In September 2013 I had a massive panic attack, and I went to the doctor and was told I was clinically in burnout and put on antidepressants. But I didn’t stop drinking, by Xmas 2013 I knew my behaviour was out of control but I couldn’t stop it, I didn’t feel worthy of being well. On Dec 27th 2013 in the middle of the night as I had constant insomnia I searched “do I have a problem with alcohol?” I stumbled across Soberistas, I watched Lucy Rocca’s interview on This morning on and I knew - this is me… I am borderline; I am a habitual/problem drinker. So I tried to stop and at the beginning it was extremely hard, I had lots of slip ups. I went to therapy, and I wrote a lot. 
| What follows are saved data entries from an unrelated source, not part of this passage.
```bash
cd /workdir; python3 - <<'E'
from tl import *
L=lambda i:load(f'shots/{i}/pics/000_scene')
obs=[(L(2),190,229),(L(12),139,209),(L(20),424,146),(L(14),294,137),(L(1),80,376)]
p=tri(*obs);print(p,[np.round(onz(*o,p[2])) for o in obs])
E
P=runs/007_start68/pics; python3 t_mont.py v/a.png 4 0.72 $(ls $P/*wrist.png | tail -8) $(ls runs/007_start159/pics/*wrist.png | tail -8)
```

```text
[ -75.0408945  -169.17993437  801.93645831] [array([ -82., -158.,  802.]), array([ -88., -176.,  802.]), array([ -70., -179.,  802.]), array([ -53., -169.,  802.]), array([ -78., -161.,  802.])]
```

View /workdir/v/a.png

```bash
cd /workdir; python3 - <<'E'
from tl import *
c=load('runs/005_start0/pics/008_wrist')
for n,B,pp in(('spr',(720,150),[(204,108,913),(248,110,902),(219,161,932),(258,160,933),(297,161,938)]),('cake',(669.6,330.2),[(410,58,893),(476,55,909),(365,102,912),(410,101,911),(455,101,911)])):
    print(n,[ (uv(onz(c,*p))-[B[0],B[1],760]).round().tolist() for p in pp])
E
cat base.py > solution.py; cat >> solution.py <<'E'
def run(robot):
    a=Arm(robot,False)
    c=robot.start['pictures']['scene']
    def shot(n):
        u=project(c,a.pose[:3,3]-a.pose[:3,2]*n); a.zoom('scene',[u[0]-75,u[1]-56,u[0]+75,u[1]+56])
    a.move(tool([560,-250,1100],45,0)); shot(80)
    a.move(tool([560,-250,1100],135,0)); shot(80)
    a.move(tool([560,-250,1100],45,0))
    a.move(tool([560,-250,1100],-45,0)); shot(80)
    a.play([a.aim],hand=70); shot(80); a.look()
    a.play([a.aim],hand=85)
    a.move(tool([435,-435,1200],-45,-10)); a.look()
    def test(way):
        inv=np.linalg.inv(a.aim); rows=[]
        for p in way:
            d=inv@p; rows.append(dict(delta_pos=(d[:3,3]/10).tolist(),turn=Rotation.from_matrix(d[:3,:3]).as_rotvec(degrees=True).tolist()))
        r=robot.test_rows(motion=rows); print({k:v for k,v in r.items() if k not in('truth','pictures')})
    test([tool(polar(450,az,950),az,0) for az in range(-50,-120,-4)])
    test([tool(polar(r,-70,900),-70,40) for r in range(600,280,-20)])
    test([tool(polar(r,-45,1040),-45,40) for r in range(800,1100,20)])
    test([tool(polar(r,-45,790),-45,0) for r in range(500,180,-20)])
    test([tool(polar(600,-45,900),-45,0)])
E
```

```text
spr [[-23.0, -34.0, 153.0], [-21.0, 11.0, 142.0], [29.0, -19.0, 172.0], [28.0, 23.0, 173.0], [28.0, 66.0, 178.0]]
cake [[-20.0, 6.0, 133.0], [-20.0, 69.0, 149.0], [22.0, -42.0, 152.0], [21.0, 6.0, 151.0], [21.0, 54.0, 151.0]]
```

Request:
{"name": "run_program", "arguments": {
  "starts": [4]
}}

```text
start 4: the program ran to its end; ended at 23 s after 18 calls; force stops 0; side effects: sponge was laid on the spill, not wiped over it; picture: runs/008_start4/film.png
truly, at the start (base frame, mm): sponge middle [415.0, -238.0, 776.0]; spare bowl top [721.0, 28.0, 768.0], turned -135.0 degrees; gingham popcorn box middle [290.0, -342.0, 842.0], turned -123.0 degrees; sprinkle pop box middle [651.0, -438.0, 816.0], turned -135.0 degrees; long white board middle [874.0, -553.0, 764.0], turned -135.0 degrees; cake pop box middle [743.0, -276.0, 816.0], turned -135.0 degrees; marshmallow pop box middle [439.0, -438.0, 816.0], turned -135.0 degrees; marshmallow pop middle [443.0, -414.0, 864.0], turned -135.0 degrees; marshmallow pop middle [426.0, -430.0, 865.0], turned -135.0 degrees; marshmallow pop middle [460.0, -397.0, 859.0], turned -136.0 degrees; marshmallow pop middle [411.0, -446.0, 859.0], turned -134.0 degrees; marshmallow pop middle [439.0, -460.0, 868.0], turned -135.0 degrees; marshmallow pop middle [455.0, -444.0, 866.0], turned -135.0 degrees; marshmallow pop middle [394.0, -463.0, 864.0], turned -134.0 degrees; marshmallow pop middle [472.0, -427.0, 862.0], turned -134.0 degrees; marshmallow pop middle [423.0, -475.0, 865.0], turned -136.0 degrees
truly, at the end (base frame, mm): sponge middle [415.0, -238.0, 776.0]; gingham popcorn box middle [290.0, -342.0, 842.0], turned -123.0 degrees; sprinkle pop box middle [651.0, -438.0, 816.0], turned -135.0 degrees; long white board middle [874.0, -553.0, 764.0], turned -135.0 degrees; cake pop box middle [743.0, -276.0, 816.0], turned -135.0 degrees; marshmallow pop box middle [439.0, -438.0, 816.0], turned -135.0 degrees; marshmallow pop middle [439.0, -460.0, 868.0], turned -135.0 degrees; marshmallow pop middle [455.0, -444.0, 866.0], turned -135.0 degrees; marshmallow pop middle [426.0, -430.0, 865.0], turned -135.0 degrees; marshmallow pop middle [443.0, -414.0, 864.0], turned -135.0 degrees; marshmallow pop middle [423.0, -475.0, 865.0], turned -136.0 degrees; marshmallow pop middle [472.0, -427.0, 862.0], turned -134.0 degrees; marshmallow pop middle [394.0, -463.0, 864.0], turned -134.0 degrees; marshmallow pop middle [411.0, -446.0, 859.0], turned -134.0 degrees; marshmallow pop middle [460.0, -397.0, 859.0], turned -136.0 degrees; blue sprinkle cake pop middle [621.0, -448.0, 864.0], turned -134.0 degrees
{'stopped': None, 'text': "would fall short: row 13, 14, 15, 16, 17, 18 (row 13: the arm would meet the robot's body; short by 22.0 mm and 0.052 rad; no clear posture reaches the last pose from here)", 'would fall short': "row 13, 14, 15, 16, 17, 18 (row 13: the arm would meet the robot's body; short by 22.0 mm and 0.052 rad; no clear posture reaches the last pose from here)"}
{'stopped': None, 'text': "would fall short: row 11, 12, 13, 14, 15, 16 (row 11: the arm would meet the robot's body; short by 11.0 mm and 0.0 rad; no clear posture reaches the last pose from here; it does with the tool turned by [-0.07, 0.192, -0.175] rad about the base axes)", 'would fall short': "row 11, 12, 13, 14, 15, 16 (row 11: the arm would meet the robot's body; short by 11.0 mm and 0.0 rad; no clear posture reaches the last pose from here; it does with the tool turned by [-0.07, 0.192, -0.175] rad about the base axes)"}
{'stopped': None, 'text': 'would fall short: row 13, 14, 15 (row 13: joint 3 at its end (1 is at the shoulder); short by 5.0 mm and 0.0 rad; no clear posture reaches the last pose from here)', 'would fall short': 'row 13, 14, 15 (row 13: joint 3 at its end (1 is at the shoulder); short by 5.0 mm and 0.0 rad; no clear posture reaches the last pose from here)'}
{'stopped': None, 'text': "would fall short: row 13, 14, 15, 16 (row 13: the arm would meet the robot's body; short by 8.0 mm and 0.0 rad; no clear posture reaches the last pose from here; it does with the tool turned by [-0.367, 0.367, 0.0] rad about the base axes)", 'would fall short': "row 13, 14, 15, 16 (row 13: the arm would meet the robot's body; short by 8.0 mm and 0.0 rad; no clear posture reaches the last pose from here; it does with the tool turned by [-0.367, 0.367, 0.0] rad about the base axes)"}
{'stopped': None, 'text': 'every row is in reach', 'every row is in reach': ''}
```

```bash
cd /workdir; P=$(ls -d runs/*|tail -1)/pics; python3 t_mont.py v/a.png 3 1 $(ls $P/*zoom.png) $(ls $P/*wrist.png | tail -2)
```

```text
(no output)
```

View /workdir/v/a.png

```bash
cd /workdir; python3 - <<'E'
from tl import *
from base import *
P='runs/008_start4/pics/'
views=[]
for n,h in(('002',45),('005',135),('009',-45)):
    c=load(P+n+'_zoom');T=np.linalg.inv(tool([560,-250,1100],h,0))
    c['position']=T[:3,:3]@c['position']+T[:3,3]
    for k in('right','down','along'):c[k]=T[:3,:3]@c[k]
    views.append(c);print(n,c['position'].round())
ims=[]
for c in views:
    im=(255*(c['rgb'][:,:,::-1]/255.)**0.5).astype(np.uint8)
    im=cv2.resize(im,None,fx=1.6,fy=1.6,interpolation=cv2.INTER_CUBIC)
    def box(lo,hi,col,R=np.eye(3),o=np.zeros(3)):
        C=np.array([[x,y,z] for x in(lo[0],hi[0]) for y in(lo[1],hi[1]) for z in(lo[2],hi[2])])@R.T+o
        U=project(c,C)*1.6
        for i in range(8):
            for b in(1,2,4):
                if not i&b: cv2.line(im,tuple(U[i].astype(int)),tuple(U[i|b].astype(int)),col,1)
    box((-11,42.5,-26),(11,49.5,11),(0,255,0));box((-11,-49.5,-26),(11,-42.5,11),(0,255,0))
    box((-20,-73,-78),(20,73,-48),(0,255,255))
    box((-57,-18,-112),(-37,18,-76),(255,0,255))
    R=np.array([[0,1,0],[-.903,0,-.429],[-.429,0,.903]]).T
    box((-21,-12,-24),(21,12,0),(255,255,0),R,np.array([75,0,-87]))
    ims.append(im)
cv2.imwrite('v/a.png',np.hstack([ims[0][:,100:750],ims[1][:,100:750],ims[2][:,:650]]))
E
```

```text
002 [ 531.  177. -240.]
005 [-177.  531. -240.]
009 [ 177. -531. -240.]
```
In Feb 2014 I stopped and didn’t drink for a year, again it was fantastic; I went through a rebirth of strength, positivity and possibility. I lost weight, I quit my job, we decided to move away from the city and start a new in a smaller town by the sea, which had always been our dream for our kids. I was so positive that after a year I deemed myself fixed and convinced myself that I could drink moderately. 

From 2015-2017 I drank on and off, I knew that I was better without booze, but I wanted to be “normal”. I would drink until I could not drink anymore, then I would have three months off and start again, I wanted to be a chic drinker with a fine wine, but it didn’t work, I have no off switch and controlling your drinking is exhausting. In summer of 2017 I sat on holiday again exhausted by a summer of drinking, I went on Soberistas and saw the download for Annie Grace’s Naked Mind, and reading it made me realise that I was truly done, that being sober is something worthy and strong and inspiring. I also read Bryony Gordon’s ‘Mad Girl’ which gave me the reassurance that my struggles with mental health were nothing to be ashamed of. So on the 17/08/2018 I made a commitment to life-long sobriety.  

I realised that if I shared my story, it could help, so I engaged with the sober community on Instagram and Facebook and listened to podcasts and started going to events and realised that there is a really wonderful community of sober people. I don’t regret or feel my sobriety has been forced upon me, I have chosen sobriety for me, my body and my brain. It has been the biggest gift and I am SO happy to be sober.